When a creature makes a saving throw

  • Bend Luck (Wild Magic, 6th level), as above. This is one of the situations where you’re most likely to spend your reaction on your own turn, since you’re a spellcaster and all.
  • Shield Master (feat) lets you turn a Dex save for which you would, on a success, take half damage into no damage. The phrasing here is just a tiny bit clunky: is the trigger being subjected to the effect, or is it succeeding the saving throw? In the former case, you might spend your reaction, fail the saving throw, and gain no benefit, because this feature doesn’t offer half damage on a failed save. This is one of a tiny number of places where the reaction trigger uses “If” rather than “When” or “Whenever.”

 

When another creature attempts to charm you

  • Beguiling Defenses (Archfey Patron, 6th level) attempts to reflect charm effects back against their source. Another element within this feature makes you immune to that charm in the first place, so there’s no timing question unless a creature ignores charm immunity. (If you ever went heads-up against your Patron, I strongly support letting that Patron ignore immunities that they gave you.)

 

When a creature provokes an opportunity attack

  • War Caster (feat) lets you cast a spell in place of your opportunity attack, so like the second feature of Sentinel it is just modifying the most core of all reactions.

 

Variable trigger

  • Ready (action) lets you create your own trigger, based on any perceivable circumstance. Since you can slice that awfully thin, it’s possible to create some timing issues. In principle, you can set the trigger to “when the creature starts to cast a spell” or “when the creature starts to make an attack,” thus pre-empting the action. This is more of a problem for reactions like “if a creature approaches to within its reach + 5 feet of me, I will move away from it” – if you can run it out of movement speed while you’re still outside of its reach, then you’re set, and the trigger was such that you were never leaving its reach.

 

If your mount is knocked prone

  • Mounting and Dismounting allows you to gracefully dismount and land on your feet, if you have a reaction to spend. The rules just trust you to know that this wouldn’t work if your mount is flying.

 

I haven’t gone through the Dungeon Master’s Guide, which doesn’t have many reactions outside of, possibly, some magic items, or any other books or UA content. If you find this tabulation especially useful, let me know and I’ll consider doing that legwork as well.

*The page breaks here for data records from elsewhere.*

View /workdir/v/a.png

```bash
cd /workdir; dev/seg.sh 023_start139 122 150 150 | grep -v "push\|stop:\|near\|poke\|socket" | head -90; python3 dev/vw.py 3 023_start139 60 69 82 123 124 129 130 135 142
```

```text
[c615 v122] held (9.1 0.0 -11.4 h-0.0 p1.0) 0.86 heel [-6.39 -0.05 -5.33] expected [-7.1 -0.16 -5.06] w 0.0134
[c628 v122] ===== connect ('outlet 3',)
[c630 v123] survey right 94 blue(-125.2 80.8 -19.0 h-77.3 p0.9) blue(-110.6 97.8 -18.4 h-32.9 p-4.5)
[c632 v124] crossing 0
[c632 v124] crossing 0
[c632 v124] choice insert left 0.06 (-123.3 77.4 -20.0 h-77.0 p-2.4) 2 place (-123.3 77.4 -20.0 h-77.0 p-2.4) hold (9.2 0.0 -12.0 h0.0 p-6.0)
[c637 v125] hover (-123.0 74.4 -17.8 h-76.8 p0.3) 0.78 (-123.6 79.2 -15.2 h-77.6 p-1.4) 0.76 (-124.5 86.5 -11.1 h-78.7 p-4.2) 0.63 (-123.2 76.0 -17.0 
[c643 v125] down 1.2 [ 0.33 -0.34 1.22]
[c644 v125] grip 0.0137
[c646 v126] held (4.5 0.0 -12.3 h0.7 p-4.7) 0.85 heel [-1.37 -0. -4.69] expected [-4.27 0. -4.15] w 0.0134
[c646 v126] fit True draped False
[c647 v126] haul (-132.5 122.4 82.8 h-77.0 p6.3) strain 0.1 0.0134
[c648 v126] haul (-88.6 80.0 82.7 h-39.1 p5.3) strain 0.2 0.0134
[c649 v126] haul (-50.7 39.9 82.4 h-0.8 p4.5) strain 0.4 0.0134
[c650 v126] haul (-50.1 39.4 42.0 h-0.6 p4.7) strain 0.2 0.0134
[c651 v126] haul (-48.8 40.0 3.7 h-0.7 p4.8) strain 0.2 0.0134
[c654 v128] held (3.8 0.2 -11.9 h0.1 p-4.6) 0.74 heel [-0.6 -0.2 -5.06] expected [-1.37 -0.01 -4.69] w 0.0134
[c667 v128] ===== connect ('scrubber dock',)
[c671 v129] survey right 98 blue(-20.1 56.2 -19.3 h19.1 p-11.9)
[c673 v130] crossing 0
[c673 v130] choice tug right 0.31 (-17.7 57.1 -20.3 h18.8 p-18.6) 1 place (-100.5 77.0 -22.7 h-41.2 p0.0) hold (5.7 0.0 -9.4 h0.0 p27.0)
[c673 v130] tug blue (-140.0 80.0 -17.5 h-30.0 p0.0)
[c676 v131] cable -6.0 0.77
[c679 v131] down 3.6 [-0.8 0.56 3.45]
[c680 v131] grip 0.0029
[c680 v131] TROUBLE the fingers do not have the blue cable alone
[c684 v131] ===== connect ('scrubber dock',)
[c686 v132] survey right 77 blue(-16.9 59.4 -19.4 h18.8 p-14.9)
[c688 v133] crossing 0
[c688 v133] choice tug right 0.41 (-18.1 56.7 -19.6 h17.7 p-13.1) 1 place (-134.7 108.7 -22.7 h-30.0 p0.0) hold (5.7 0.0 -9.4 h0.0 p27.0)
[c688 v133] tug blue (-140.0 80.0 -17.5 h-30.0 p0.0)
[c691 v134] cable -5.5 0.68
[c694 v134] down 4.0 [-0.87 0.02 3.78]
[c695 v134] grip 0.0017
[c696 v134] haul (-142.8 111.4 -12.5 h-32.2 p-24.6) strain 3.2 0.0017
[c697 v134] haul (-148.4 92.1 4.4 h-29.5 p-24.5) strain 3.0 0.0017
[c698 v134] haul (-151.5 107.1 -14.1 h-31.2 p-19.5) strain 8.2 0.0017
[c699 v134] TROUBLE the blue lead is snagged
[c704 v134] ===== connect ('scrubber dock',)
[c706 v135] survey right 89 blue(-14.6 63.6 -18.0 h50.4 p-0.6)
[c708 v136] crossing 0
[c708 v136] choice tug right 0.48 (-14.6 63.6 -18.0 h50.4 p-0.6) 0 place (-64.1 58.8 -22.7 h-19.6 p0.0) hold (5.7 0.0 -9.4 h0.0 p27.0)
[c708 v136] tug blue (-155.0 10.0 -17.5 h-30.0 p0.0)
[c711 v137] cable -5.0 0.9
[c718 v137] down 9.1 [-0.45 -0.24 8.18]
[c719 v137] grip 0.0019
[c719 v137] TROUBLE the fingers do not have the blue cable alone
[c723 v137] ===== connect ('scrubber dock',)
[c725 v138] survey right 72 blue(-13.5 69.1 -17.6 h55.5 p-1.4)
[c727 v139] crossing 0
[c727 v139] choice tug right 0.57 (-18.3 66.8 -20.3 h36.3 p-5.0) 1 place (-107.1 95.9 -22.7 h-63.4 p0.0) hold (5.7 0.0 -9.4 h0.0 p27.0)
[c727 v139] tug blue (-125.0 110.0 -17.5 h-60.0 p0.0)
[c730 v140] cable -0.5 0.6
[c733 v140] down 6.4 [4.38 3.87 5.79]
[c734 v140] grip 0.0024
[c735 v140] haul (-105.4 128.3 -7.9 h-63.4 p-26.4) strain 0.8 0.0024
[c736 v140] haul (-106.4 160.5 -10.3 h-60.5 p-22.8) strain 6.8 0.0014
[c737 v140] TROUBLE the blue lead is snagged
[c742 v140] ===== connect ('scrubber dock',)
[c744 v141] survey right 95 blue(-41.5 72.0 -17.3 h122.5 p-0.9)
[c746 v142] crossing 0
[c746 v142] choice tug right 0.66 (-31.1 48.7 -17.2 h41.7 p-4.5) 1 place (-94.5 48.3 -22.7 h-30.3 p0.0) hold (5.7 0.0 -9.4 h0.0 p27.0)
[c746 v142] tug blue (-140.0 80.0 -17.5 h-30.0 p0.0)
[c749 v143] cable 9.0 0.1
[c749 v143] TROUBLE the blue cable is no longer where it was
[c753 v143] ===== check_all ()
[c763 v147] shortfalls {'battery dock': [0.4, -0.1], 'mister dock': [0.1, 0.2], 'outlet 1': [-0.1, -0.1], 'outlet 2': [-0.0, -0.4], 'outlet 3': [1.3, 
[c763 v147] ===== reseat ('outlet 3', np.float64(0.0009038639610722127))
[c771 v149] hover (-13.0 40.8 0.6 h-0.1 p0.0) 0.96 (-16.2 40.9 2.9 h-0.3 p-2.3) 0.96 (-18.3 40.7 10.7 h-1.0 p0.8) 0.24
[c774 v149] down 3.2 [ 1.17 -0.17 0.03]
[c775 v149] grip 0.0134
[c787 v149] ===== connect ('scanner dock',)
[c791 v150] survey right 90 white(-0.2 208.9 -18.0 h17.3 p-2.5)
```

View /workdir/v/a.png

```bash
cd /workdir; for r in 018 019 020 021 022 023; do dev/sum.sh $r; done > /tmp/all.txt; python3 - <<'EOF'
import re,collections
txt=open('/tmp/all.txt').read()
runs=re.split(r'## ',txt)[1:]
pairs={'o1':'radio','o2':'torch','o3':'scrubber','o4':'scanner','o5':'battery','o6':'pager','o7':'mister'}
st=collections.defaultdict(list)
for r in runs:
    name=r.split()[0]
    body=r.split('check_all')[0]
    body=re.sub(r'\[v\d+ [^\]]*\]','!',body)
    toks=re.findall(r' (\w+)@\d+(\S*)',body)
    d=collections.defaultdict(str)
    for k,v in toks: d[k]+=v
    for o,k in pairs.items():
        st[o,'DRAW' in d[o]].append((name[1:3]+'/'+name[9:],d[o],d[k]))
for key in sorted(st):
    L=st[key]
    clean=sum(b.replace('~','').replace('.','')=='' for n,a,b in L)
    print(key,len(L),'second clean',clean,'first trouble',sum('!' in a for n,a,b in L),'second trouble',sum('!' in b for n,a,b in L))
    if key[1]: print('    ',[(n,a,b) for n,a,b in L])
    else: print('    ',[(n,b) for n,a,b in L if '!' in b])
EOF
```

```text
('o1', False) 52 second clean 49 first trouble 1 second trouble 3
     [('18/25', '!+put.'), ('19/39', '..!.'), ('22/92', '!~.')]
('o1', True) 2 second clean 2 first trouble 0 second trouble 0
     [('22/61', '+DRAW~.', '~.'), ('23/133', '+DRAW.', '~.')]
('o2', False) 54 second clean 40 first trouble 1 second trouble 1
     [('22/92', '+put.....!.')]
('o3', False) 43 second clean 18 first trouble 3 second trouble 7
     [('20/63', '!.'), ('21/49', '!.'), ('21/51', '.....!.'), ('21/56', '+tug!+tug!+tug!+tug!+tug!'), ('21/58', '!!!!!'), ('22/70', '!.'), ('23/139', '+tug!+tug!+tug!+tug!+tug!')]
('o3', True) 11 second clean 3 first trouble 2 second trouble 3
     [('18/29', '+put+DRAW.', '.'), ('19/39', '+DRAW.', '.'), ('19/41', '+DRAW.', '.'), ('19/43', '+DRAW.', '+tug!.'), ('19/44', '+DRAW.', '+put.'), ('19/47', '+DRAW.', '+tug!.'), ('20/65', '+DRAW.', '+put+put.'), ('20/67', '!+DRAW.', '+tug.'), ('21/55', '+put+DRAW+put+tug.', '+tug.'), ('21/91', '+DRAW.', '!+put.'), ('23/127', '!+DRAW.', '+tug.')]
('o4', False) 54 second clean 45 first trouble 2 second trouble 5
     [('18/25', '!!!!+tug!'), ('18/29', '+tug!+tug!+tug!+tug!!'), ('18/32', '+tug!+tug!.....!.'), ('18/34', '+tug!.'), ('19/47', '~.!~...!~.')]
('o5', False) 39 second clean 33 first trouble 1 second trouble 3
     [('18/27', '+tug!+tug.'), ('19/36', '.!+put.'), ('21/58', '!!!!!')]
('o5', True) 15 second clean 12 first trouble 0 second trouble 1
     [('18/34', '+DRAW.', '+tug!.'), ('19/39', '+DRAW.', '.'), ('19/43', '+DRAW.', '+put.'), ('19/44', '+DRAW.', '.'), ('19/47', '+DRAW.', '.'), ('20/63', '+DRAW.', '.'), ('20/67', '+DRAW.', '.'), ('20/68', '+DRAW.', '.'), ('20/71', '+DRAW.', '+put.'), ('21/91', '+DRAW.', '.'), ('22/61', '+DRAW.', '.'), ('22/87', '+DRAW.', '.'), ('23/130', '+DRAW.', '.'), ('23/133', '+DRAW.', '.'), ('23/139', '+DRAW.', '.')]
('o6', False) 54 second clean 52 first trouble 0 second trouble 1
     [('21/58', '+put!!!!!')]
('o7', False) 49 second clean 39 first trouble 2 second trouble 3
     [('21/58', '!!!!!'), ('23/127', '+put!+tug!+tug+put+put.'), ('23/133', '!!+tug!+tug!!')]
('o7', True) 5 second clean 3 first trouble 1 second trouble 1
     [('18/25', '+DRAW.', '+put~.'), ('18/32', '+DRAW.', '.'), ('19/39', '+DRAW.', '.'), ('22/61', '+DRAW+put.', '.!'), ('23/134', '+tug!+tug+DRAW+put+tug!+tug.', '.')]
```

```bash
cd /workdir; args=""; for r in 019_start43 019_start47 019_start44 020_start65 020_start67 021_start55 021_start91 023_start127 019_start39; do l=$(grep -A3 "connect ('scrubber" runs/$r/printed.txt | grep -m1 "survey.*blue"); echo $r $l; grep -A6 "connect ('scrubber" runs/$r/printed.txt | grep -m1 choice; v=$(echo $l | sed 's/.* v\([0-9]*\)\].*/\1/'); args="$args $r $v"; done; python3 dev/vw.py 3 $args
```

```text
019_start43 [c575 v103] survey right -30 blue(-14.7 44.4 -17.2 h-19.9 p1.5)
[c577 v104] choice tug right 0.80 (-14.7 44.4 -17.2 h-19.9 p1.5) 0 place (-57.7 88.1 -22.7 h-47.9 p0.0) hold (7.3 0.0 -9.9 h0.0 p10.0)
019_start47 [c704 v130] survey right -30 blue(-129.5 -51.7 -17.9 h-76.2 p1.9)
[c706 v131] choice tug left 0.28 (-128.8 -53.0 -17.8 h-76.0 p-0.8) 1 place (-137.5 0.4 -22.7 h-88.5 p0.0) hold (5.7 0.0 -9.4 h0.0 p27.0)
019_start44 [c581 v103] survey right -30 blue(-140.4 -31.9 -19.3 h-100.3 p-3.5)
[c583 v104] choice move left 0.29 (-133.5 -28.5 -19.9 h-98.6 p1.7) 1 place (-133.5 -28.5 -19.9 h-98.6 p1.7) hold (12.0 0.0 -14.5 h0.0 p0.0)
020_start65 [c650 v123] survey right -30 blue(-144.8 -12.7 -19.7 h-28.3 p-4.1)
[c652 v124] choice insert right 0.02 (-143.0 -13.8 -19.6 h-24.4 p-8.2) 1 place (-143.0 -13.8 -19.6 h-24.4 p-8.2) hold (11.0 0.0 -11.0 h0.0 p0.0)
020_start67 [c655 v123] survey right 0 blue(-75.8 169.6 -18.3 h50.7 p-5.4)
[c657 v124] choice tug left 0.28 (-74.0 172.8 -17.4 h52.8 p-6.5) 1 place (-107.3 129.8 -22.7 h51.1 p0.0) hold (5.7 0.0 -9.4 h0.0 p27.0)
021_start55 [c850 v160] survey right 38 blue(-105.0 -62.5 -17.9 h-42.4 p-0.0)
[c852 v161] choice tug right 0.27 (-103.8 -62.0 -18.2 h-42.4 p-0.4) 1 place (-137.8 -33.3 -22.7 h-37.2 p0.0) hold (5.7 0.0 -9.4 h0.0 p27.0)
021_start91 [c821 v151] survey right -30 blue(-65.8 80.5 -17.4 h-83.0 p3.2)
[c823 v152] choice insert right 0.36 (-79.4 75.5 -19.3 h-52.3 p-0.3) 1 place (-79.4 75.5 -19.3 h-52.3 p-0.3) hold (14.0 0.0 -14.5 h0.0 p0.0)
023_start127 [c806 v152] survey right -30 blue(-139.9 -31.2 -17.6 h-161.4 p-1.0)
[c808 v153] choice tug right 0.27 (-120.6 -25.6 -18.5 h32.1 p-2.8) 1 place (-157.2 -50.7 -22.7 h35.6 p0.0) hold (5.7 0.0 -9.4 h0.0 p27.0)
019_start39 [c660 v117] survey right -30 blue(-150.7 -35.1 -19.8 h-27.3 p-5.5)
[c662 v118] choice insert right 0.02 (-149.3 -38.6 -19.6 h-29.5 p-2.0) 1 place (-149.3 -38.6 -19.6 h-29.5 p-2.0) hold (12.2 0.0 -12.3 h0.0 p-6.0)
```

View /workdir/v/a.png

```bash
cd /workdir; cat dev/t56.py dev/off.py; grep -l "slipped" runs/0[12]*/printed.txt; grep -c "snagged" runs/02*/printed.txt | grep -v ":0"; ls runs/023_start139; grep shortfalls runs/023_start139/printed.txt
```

Sage Advice has clarified some of these questionable points over the last two and a half years. For example, if I had re-checked the DMG more closely, I would have noticed that “when a reaction has no timing specified, the reaction occurs after its trigger finishes (DMG, 252). In contrast, an opportunity attack specifically takes place right before its trigger finishes…” That’s good default handling, though some ways of specifying timing are still murky.

The heavy use of reactions created some problems in 4e combat, but it also made each player’s off-turn an interesting part of the game and gave players much-needed incentive to pay attention when it wasn’t their turn. 5e has trimmed a lot of the mental load out of reactions, usually keeping them quick to resolve. If you’re working in 5e’s design space, you’ll need a subtle understanding of reactions and timing – I hope this post helps!